A Private Life Review: Jodie Foster holds meandering Hitchcockian thriller | Films | Entertainment
This French movie arrives in cinemas following a 10-minute standing ovation at the Cannes Film Festival and is already a history-making turn for Oscar winner Jodie Foster after she became the first American nominated for the Lumière Award for Best Actress. The latter is hardly a surprise; Foster is excellent in everything she does. Here she plays Dr Lilian Steiner, an apathetic and jaded Jewish-American psychiatrist living and working in Paris. She finds herself haunted by the death of a patient who died by suicide, to the extent she begins spontaneously crying. She seeks help from a hypnotherapist who, through regression therapy, shows that her past life during World War II was intertwined with the dead woman.

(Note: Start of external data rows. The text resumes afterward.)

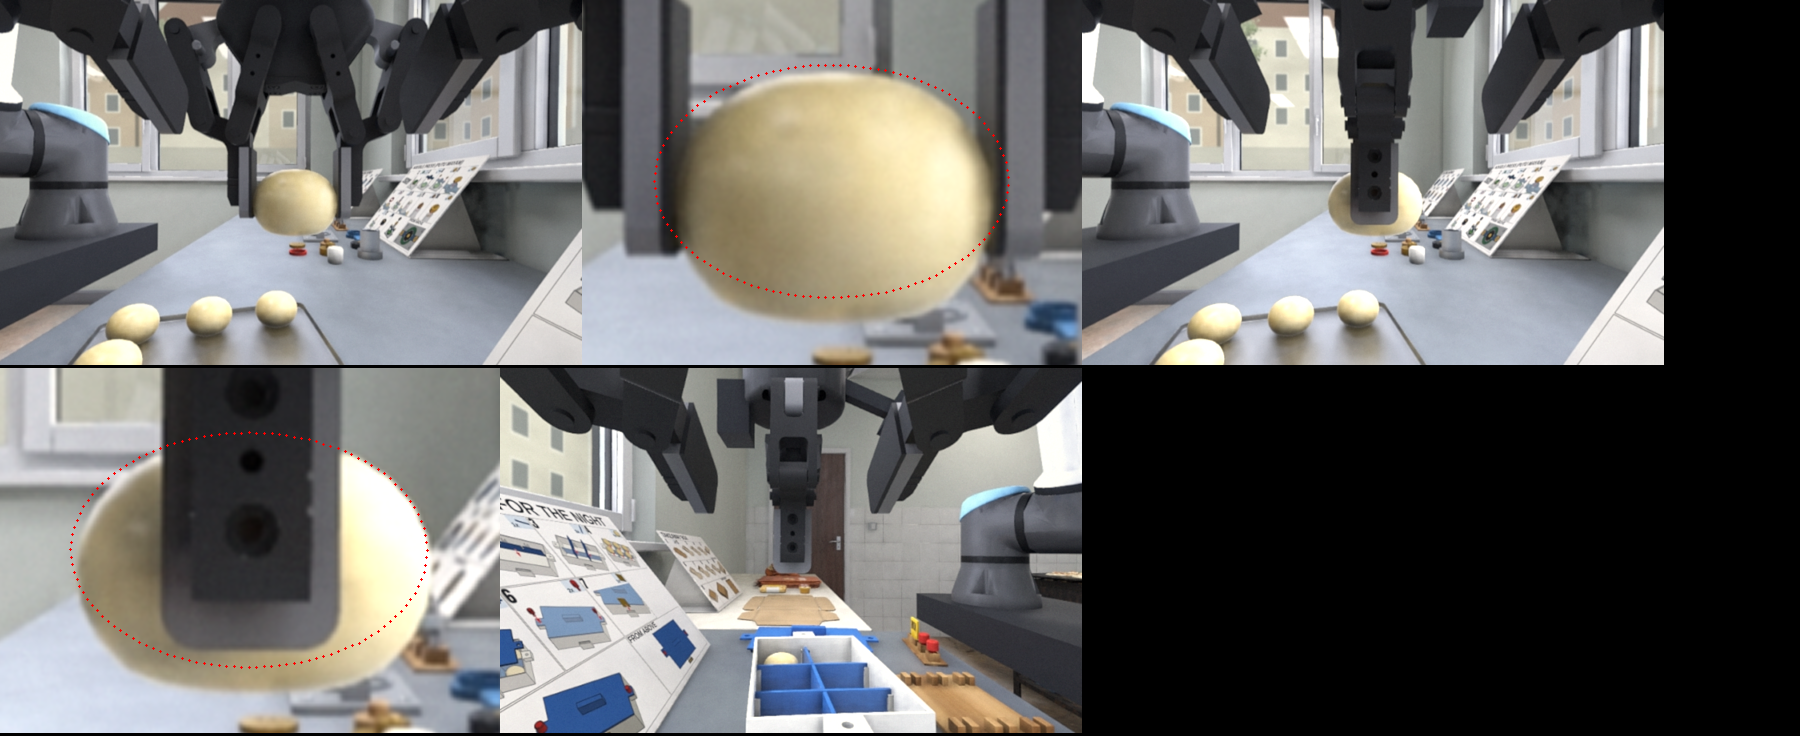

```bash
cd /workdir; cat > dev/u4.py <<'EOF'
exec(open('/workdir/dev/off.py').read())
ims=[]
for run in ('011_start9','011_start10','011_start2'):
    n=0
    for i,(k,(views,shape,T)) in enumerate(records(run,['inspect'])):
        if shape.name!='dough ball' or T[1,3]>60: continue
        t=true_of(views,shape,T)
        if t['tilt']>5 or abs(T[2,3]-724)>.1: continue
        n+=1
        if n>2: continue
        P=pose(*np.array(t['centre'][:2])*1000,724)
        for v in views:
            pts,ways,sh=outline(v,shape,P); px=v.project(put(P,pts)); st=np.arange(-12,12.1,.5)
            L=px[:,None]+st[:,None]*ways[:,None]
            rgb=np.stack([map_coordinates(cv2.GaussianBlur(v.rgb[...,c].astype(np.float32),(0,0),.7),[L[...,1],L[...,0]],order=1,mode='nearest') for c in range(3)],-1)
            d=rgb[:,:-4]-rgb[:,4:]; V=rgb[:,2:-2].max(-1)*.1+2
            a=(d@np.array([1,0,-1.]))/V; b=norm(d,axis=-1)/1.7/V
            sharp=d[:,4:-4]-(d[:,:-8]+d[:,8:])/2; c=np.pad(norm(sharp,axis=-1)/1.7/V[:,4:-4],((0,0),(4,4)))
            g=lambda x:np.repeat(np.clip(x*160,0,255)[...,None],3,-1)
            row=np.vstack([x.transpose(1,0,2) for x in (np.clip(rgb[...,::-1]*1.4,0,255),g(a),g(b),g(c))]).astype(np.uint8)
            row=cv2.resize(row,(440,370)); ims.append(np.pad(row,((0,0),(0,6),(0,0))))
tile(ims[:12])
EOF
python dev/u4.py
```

Following this, Lilian becomes convinced her patient was in fact murdered and, alongside her ex-husband Gabriel (played by Daniel Auteuil), begins to investigate the dead woman’s husband. However, she is haunted by her hypnotherapy vision, and it colours her perception of the situation, even spilling into her already fractious relationship with her son.
Already on edge, her paranoia is heightened as she finds herself stalked and becomes convinced it is connected to the case.
As she delves deeper into her client’s death, she is forced to confront some harsh facts about her own life, which will change her immeasurably.
This wears its Hitchcockian influence on its sleeve. As her investigation into the death intensifies, more layers of mystery are revealed, creating further suspense.
Rather than indulge an audience with one twist, there are two here – although one is rather predictable. However, in Foster’s hands, they remain engaging.
She is the North Star of this film and holds everything together. This is just as well because overall, the story is rather meandering and flimsy. The regression subplot adds nothing to it other than highlighting the character’s Jewish identity, but that is never properly explored, so it feels somewhat redundant. With red herrings galore the resolution is something of an anti-climax.
If you don’t scratch the surface and over-analyse this, it is a decent enough 103-minute watch. However, as soon as you start to break down the plot, it falls apart.
Zlotowski tries to do far too much with the story, and not all of it succeeds, but Foster’s relationship with Auteuil is eminently watchable and makes for some of the best moments of this film.
I’m not sure it deserved the lengthy Cannes ovation, but it has enough decent elements to keep you watching.